Saturday, October 22, 2011

Review: Quirky Cool Cocotte - Really Good. Almost.

My first impression of Cocotte was formed well before I walked in the door.  I'd heard great things about the Wunderlust Hotel and it's flagship restaurant, a beacon of flair tucked away amongst the vegetable stalls and backpacker watering holes in Little India.  Consequently, expectations were high and Cocotte lived up to them.  Almost.

The contrast between the street outside and the restaurant within smacks you in the face as you walk in the door.  This place looks cool.  Three old dentists chairs greet you in the hallway and ahead you get a sneak peek at the modern-industrial-French-countryside-bistro interior of the restaurant.  We're talking purple and white gingham checked napkins and bright yellow lacquered metal chairs, wooden wine box storage cabinets and neon signage.  Brilliant!
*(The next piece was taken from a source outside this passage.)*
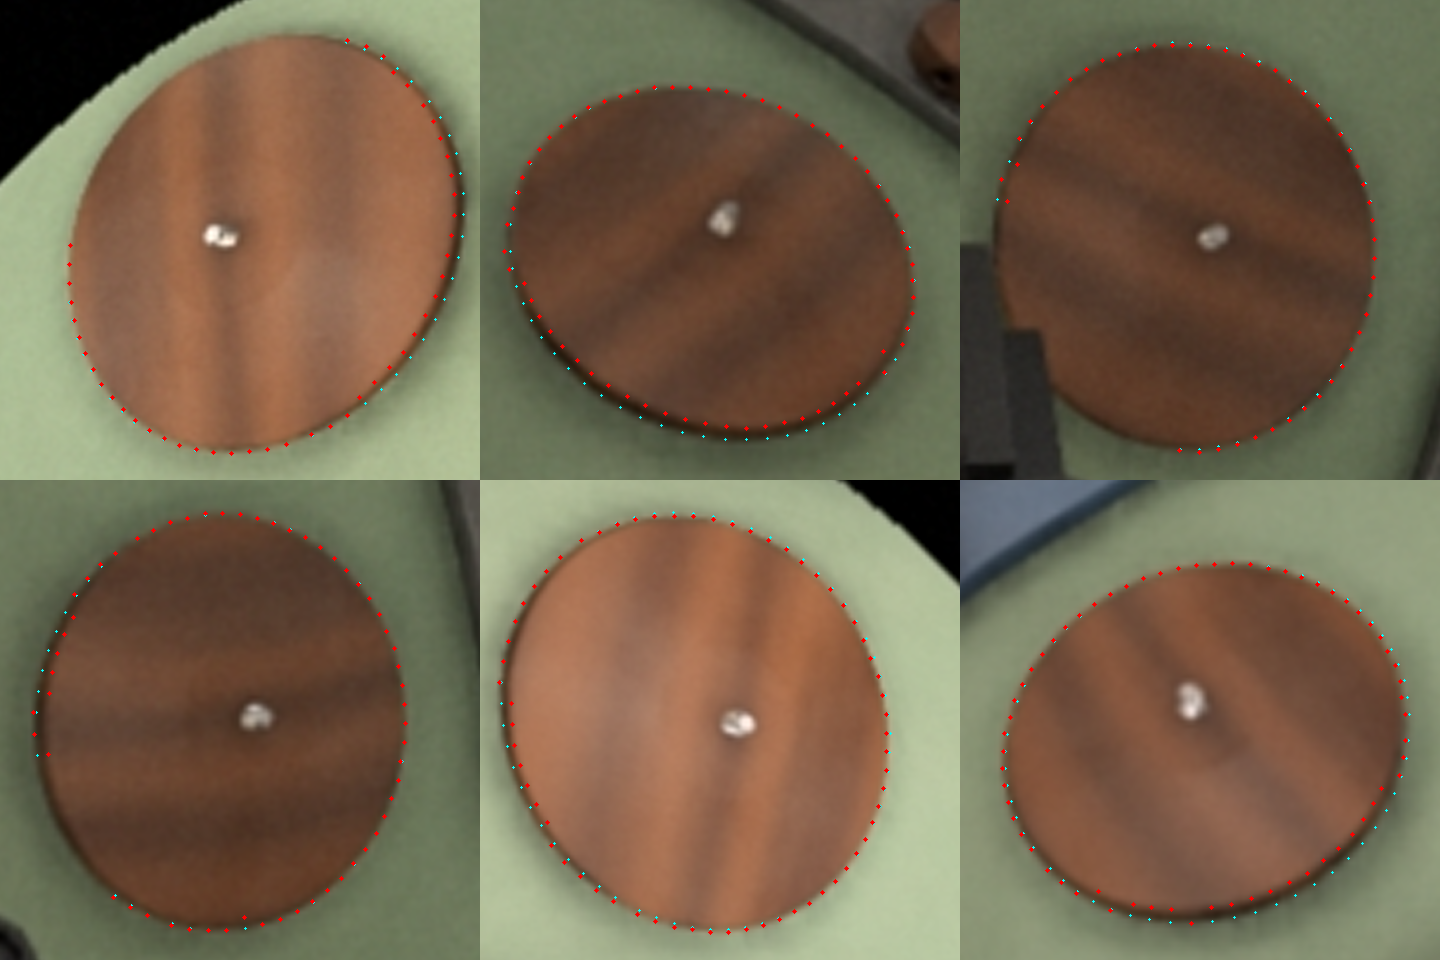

When we sat down a few of the 'almost' factors began to rear their ugly heads.  Firstly we had to request additional menus for the table - we were provided with two for a table of six.  Secondly, corkage.  Yes, Cocotte is BYOW but why bother when corkage is $30 per bottle?

[Running count - 2 'almost' factors]

We ordered our appetisers - a pickled anchovy and tomato salad, escargot pastries, a pear, rocket and blue cheese salad, and three onion and anchovy tarts.  The three unique entrees were delivered first.  We all admired the presentation of the escargot while we waited for the tarts to arrive.  The grumbling over our wait escalated as the escargot cooled, and eventually someone arrived to inform us that "the tarts were not to the satisfaction of the chef and could we please choose another entree?"  It's great to have high standards for your food, but why deliver half the entrees before informing us?  Three additional pear salads were ordered and proved a rather disappointing choice - more of a side dish or a menu lengthener than appetising.  My pickled anchovy salad was nice, nothing amazing, but nice.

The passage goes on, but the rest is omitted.